"Will it be alive—or dead?"

"Dead, if he resists, at daybreak, in an hour. Then they will come for him; it is arranged. And take him—doubtless slay him. What matter? The reward is the same. 'Alive or dead,' says the paper—they showed it me at La Poste—'one hundred gold pistoles.' And the horse will be ours, too."

"How will they do it?"

"Hist! Listen. And get you to bed before they come. You need not be in it. I have arranged it, je te dis."

"But how—how—how?"

"I will awake him, bid him hurry; tell him he is discovered, lost, unless he flies. Then, doubtless, he will rush to the door, and, poof! they will cut him down as he rushes out. I have told them he is violent. They must strike at once. Tu comprends?"

"Yes," and it seemed to the listener as if the woman had answered with a shudder.

"And," the man said again, "the horse will be ours, too.
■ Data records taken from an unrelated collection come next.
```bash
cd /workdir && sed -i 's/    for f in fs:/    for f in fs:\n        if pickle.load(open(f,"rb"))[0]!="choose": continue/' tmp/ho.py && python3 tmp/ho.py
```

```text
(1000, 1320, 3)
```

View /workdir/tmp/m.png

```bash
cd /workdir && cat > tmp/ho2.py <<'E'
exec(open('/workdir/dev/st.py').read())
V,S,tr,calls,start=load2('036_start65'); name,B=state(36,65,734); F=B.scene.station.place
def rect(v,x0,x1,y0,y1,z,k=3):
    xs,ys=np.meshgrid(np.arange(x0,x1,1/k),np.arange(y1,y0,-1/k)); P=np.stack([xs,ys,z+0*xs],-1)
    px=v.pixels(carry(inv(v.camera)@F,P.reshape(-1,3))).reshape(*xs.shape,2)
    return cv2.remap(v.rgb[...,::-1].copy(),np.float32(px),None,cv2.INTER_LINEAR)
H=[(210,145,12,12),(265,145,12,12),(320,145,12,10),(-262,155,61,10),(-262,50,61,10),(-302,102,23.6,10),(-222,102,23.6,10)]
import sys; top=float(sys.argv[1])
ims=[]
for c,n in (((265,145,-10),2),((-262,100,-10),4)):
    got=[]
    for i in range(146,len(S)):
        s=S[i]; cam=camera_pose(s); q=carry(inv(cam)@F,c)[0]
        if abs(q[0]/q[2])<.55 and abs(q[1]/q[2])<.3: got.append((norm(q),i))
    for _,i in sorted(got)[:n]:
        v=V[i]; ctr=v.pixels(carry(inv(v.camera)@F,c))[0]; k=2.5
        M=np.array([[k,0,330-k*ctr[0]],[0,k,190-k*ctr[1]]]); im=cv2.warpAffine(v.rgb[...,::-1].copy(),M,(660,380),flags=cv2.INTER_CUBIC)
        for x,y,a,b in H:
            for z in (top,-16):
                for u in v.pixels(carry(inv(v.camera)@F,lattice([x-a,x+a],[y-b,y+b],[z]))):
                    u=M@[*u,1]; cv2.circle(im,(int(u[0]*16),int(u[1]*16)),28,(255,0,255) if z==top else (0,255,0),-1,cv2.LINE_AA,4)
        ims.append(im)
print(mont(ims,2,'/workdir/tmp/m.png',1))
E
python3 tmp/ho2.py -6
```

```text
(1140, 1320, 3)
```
I have not told them of that. No! we shall have that and the pistoles. Now, get you to bed. They will be here ere long. The day is coming. His last on earth if he runs out suddenly or resists."

The listener heard a moment or two later a stealthy tread upon the stairs outside—a tread that passed his door and went on upstairs and was then no more apparent. It was the woman withdrawing from the place where he was to be slain.

To be slain! Possibly. Yet, he determined, not as the man had arranged it. To be slain it might be, but not without a struggle, an attempt for life; without himself slaying others.